Musk's attorney, Alex Spiro, argued in a motion filed Friday that a "substantial portion of the jury pool in this District is likely to hold a personal and material bias against Mr. Musk as a result of recent layoffs at one of his companies as individual prospective jurors — or their friends and relatives — may have been personally impacted. The existing baseline bias has been compounded, expanded, and reinforced by the negative and inflammatory local publicity surrounding the events."
In December 2021, Tesla relocated its headquarters from Silicon Valley to Austin, Texas. Twitter remains based in San Francisco, California.
Referencing regular protests and picket lines in front of Musk's offices in San Francisco — some of which, Spiro said, are "endorsed and encouraged by local political figures" — Musk's attorneys noted in the filing that the "negativity toward Mr. Musk was not isolated to the press" and "will deprive him of an impartial jury and his constitutional right to a fair trial."

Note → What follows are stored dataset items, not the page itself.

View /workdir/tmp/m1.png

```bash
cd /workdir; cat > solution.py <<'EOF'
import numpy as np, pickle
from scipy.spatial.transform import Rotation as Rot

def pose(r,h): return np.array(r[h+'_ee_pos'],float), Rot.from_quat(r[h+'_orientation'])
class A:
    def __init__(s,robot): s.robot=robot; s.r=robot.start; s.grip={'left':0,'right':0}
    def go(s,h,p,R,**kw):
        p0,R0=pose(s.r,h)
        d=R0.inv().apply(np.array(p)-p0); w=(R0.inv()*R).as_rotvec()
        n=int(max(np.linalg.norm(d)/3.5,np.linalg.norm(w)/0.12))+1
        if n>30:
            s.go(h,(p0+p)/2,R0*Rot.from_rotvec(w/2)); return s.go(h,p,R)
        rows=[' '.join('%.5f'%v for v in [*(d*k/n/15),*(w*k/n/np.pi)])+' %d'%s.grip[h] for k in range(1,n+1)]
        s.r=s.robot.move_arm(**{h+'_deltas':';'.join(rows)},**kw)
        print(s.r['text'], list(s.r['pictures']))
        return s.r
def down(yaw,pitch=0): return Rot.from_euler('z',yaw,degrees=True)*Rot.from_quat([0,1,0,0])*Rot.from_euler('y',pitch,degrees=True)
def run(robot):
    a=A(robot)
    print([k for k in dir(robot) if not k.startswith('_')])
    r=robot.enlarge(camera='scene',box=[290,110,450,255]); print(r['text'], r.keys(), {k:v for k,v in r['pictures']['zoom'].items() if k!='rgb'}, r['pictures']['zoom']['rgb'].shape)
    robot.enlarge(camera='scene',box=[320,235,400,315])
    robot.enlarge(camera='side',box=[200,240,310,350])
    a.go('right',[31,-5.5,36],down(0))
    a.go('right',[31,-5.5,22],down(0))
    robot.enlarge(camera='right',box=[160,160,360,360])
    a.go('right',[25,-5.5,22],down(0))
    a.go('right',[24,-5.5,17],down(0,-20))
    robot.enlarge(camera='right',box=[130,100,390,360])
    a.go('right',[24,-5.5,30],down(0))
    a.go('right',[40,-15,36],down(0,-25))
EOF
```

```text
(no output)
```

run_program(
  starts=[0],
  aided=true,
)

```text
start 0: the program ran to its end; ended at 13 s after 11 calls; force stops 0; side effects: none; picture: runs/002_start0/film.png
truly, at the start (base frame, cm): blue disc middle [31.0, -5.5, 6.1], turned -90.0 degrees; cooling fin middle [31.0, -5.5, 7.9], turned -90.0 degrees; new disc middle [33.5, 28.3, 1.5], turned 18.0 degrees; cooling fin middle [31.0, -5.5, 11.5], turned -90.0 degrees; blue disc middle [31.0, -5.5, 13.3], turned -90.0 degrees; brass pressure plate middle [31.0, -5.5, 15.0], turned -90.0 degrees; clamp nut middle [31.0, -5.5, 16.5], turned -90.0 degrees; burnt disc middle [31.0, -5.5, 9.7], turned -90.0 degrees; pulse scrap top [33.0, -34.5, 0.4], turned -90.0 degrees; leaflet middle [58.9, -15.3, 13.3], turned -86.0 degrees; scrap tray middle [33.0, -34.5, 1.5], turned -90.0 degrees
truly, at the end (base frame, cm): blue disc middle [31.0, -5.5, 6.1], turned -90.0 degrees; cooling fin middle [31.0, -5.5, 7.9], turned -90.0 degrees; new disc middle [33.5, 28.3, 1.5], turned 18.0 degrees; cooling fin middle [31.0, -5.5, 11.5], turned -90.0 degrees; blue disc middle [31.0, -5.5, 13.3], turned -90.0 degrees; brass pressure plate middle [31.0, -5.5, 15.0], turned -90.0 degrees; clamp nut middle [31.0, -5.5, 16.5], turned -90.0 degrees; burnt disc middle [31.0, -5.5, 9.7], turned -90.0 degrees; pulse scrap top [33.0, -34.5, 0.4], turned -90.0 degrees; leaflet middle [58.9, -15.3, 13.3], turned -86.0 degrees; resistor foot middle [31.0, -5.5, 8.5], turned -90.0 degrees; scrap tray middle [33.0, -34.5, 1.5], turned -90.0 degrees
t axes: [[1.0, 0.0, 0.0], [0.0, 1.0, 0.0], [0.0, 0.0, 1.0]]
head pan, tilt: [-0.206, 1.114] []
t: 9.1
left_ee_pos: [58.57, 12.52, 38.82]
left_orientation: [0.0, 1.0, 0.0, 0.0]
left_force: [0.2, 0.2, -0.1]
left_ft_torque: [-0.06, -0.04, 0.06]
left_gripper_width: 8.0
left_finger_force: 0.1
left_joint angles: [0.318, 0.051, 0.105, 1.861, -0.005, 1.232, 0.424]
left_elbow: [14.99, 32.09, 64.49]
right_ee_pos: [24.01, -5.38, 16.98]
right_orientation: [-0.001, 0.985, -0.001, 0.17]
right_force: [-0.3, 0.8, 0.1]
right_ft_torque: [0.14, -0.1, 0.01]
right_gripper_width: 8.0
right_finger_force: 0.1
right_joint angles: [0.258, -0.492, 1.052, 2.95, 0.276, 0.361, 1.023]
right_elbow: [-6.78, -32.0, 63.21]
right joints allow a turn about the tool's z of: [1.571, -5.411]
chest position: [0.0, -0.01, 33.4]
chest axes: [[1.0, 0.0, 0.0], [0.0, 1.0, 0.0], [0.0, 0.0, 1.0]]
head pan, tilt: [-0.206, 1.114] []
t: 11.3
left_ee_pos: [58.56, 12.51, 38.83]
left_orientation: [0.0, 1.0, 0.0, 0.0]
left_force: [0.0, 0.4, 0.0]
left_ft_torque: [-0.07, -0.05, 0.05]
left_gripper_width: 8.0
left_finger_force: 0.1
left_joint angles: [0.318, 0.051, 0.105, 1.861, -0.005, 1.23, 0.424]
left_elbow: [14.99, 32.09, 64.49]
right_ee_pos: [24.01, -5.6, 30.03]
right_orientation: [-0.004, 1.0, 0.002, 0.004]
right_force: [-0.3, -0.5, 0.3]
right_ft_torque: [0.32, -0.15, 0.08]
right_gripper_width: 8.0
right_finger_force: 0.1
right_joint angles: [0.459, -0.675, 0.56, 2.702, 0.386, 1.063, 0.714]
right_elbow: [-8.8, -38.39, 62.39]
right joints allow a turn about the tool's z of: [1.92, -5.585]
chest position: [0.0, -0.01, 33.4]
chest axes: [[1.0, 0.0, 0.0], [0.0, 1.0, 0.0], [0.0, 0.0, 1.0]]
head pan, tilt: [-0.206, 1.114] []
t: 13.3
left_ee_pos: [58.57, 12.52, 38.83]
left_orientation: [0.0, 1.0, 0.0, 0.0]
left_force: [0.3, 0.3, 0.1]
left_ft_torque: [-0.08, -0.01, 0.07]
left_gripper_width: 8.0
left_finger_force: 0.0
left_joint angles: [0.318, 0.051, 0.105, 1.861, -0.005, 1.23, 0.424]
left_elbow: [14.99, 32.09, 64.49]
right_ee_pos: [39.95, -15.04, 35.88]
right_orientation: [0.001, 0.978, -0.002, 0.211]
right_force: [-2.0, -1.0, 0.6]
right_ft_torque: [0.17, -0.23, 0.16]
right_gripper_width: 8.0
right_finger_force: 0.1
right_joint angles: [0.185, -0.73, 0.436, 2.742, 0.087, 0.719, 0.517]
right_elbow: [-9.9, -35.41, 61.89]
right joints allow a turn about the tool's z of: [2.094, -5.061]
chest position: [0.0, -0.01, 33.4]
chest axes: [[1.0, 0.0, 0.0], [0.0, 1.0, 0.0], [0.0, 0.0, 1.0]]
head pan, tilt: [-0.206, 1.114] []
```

Should the request for a venue transfer not be granted by the court, Spiro requested a continuance to delay the trial, arguing the judge should allow time for "the passions that have been inflamed" by "recent events and biased local media coverage to dissipate" before jurors hear the case.
The request is set to be heard by Judge Chen on January 13, according to the filing, just four days before the trial is set to begin.
Musk, his legal team, and representatives for Tesla did not immediately respond to Insider's requests for comment.